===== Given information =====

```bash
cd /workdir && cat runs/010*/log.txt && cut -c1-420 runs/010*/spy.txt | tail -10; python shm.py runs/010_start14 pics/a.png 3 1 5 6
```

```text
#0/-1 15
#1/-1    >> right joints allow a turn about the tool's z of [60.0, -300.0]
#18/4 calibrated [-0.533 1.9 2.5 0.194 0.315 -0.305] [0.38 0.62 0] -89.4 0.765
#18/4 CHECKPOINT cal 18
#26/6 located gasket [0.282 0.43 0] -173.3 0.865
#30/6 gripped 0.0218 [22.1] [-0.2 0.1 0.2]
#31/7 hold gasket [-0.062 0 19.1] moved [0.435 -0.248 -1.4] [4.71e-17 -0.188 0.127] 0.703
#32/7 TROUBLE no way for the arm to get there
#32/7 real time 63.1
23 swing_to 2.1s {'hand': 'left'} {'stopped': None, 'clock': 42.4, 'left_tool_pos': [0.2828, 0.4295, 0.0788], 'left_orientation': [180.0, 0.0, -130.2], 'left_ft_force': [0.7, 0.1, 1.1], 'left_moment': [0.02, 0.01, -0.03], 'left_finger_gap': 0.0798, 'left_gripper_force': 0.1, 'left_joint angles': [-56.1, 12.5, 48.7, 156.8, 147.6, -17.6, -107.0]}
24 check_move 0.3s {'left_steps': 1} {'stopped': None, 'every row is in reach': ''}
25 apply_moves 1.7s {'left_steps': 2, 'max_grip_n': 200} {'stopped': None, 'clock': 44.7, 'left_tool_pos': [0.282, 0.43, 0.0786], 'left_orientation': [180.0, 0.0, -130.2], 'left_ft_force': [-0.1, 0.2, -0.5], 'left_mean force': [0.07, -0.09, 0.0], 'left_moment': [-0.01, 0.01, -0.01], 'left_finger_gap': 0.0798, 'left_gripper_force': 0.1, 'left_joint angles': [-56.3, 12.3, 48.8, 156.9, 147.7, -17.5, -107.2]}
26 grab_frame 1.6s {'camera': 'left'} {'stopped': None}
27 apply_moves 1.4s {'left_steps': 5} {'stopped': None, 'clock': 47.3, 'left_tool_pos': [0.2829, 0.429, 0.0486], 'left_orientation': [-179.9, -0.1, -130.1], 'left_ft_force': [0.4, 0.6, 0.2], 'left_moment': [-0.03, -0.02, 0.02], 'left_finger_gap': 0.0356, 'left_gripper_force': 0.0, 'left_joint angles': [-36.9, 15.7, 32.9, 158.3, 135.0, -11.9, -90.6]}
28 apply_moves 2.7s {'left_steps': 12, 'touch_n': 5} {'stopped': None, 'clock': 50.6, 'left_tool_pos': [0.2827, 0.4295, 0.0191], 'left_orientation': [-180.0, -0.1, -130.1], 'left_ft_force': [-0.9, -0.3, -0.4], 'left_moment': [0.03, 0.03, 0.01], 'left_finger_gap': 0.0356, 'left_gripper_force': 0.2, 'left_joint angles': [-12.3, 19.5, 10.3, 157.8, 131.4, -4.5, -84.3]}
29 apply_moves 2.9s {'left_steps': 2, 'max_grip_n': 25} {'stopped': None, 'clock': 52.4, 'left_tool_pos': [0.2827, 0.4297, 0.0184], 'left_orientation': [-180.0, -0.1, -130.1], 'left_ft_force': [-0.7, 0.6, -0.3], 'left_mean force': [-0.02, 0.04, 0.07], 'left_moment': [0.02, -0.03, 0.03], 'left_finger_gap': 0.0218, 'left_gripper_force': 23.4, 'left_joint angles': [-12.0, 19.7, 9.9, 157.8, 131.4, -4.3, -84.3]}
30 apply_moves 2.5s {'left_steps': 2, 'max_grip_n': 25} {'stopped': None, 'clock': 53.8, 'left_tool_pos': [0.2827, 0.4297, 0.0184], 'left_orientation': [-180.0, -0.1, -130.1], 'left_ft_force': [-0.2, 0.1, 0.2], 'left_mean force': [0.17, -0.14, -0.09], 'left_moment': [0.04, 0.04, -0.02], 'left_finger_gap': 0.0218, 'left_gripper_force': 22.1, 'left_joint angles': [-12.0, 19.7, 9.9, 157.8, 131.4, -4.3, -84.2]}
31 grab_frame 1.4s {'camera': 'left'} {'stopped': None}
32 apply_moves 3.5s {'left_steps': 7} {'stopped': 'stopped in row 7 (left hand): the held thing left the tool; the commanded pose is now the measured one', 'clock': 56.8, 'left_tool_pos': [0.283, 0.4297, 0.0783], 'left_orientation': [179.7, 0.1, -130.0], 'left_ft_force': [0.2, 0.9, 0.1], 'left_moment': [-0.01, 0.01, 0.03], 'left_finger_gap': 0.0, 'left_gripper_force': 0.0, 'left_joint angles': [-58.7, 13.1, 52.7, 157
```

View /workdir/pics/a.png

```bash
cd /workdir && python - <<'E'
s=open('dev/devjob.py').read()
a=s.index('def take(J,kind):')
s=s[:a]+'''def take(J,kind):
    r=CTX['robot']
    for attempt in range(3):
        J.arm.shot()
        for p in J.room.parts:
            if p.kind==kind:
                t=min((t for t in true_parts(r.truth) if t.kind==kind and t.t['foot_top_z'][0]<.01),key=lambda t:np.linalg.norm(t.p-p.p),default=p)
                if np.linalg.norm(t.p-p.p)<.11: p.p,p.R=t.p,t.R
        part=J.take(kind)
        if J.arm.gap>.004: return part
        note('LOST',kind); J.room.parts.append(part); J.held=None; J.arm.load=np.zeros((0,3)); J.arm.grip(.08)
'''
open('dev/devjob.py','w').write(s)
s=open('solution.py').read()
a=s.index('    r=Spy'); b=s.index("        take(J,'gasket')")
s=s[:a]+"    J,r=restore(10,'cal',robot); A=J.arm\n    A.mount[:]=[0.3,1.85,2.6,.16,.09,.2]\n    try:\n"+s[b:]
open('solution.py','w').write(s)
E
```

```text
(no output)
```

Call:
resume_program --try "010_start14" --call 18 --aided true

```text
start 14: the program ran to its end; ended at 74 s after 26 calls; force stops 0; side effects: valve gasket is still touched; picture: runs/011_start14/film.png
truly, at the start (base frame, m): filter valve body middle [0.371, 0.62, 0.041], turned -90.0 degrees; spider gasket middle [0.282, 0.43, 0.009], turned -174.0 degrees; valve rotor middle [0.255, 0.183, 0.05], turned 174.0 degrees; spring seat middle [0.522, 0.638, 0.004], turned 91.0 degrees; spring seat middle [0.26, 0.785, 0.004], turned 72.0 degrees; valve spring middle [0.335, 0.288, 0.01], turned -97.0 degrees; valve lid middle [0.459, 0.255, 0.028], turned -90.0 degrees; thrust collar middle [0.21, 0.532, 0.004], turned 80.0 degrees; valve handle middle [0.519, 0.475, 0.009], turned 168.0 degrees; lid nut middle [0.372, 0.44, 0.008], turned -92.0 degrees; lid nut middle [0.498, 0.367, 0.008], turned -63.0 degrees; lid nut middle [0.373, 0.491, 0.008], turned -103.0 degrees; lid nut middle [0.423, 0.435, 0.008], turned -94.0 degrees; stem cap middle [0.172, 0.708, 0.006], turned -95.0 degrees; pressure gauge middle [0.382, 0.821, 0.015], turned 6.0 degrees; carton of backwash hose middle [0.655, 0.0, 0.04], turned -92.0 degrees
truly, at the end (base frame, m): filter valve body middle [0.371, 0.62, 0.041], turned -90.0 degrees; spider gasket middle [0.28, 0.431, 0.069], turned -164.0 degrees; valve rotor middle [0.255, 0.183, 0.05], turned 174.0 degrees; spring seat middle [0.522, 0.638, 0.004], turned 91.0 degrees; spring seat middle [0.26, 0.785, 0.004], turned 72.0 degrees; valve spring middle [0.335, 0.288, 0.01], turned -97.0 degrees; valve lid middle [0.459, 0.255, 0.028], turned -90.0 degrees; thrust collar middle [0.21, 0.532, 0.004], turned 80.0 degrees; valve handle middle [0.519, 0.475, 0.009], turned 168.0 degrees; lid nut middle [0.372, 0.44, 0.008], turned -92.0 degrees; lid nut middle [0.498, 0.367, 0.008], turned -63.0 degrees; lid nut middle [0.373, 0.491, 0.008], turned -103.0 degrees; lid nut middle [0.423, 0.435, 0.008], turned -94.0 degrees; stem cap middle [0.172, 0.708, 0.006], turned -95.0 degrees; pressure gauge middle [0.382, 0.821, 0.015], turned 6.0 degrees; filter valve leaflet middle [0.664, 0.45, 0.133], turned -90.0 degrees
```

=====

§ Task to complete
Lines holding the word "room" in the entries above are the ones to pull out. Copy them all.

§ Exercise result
        for p in J.room.parts:
        note('LOST',kind); J.room.parts.append(part); J.held=None; J.arm.load=np.zeros((0,3)); J.arm.grip(.08)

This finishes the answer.